Becky Rudzik found Horning lying on the floor of her office. She called out for help, for someone to dial 9-1-1, and Eileen’s co-workers began running out of their offices to see what had happened. When they saw her unconscious, lips and face already beginning to turn blue from lack of oxygen, they sprang into action.

Sales engineer John Ross began cardio-pulmonary resuscitation. Seconds later, power systems engineer Steven Walker took over the mouth-to-mouth breathing while Ross continued performing chest compressions. While Ross and Walker worked on Eileen, sales engineer James Gill fetched one of the plant’s two automatic external defibrillators (AED), portable computerized devices that assess the heart’s rhythm and, if necessary, deliver an electric shock to restore it to normalcy.

“They hooked me up, and they shocked me,” Horning says. “That’s what brought me back.”

She regained consciousness right before paramedics arrived. She figured she’d simply passed out. The assumption persisted, even as she drifted in and out of consciousness — she doesn’t remember paramedics administering a second AED shock during the ambulance ride to University Hospitals Parma Medical Center. After she arrived at the hospital she learned she’d gone into cardiac arrest.

Although the terms “cardiac arrest” and “heart attack” often are used interchangeably, they are not synonyms, according to information provided on the American Heart Association website heart.org. A heart attack “occurs when a blocked artery prevents oxygen-rich blood from reaching a section of the heart,” while a cardiac arrest “is triggered by an electrical malfunction in the heart that causes an irregular heartbeat” and disrupts its pumping action. While symptoms of a heart attack may be immediate, they more often develop slowly and persist for hours, days, even weeks before the actual attack. A cardiac arrest, in contrast, is a sudden event, the onset of which comes with no warning.

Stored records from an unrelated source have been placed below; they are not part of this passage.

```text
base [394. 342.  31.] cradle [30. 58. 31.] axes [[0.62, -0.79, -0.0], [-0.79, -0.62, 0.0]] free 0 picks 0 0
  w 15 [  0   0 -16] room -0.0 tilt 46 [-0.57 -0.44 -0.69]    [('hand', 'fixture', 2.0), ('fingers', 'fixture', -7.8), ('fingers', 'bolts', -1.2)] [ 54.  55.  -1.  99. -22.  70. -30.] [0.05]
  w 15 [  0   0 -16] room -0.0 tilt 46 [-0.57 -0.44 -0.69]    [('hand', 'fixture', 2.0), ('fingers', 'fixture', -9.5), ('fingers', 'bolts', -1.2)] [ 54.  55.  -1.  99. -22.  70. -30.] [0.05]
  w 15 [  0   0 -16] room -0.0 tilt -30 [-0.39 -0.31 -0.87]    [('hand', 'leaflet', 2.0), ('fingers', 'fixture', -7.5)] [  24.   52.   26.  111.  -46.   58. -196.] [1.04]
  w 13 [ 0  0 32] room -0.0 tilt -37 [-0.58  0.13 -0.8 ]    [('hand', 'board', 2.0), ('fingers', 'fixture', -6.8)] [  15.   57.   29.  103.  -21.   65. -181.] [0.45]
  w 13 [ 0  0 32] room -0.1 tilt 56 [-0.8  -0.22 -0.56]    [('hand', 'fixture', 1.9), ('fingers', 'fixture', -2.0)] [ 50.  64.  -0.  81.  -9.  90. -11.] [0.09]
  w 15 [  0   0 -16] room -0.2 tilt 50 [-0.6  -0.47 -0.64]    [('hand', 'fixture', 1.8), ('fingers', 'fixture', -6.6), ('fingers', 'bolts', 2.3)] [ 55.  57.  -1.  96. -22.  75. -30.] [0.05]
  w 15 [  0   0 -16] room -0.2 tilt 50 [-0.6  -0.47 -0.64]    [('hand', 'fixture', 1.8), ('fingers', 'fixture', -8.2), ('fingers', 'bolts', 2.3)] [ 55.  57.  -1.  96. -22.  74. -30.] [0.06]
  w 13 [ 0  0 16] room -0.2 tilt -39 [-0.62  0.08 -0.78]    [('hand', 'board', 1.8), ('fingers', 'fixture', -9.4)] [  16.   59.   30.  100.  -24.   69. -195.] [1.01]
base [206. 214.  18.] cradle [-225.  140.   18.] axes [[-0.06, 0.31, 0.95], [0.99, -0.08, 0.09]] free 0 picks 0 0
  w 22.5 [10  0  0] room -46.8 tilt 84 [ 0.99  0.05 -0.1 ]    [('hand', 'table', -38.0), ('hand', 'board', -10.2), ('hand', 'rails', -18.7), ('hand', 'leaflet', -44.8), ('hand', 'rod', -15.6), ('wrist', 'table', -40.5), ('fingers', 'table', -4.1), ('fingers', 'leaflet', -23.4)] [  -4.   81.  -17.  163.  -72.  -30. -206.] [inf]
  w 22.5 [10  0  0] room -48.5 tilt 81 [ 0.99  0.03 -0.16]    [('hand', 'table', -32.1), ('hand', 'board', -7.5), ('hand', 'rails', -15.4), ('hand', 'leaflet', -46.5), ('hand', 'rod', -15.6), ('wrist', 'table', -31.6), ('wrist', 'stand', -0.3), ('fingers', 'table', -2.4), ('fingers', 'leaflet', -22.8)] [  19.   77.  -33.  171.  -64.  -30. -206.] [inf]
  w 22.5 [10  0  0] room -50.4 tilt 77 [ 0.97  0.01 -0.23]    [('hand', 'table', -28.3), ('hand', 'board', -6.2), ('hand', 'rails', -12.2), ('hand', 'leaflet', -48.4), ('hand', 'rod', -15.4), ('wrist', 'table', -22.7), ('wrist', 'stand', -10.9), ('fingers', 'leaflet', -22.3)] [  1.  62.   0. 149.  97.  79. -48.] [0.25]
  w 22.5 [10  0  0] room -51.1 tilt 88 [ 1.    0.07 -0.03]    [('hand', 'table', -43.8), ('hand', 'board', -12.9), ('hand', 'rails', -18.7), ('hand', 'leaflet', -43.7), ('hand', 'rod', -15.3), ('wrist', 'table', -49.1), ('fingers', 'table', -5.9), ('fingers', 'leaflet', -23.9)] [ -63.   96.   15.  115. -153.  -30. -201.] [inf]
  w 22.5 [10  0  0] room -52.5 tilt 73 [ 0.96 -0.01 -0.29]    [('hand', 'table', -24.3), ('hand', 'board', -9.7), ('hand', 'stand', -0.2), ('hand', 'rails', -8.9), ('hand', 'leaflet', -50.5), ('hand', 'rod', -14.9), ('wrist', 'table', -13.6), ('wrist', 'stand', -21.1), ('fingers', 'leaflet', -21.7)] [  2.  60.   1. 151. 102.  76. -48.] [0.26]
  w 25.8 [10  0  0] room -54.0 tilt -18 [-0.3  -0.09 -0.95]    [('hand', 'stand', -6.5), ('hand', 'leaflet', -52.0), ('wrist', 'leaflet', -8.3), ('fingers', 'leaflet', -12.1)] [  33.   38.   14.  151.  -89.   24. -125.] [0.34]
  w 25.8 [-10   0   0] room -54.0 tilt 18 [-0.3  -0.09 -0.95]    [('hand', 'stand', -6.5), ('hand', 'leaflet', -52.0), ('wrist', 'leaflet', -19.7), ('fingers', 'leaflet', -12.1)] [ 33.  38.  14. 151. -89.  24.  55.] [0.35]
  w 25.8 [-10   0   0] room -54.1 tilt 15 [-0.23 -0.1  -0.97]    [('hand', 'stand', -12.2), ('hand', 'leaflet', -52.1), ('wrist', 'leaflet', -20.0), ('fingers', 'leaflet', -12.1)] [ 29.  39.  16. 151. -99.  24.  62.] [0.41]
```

Victims can die within minutes if they do not receive treatment.

“Ninety-five percent of people that cardiac arrest outside of a hospital don’t make it,” Horning says, reciting a figure mentioned by one of her doctors.

Horning left the hospital five days later with an implantable cardioverter defibrillator, a battery-powered device placed in the chest and connected to the heart by thin wires. It monitors the heart rate and, like an AED, delivers an electric shock to restore normal rhythm if it detects the heart is beating chaotically or much too fast. She refers to it as “my security blanket.”

Eileen returned to work in March. She arranged for 18 Parma-plant workers whose CPR certifications had expired — including herself — to take a recertification course, obtained CPR-certification training for the nine employees in Eaton’s Grand Rapids, Michigan, office, and got an AED for them. She realizes how lucky she was to be with people who knew exactly what to do when they found her on the floor — and weren’t afraid to do it.

“My guardian angels were right there,” she says.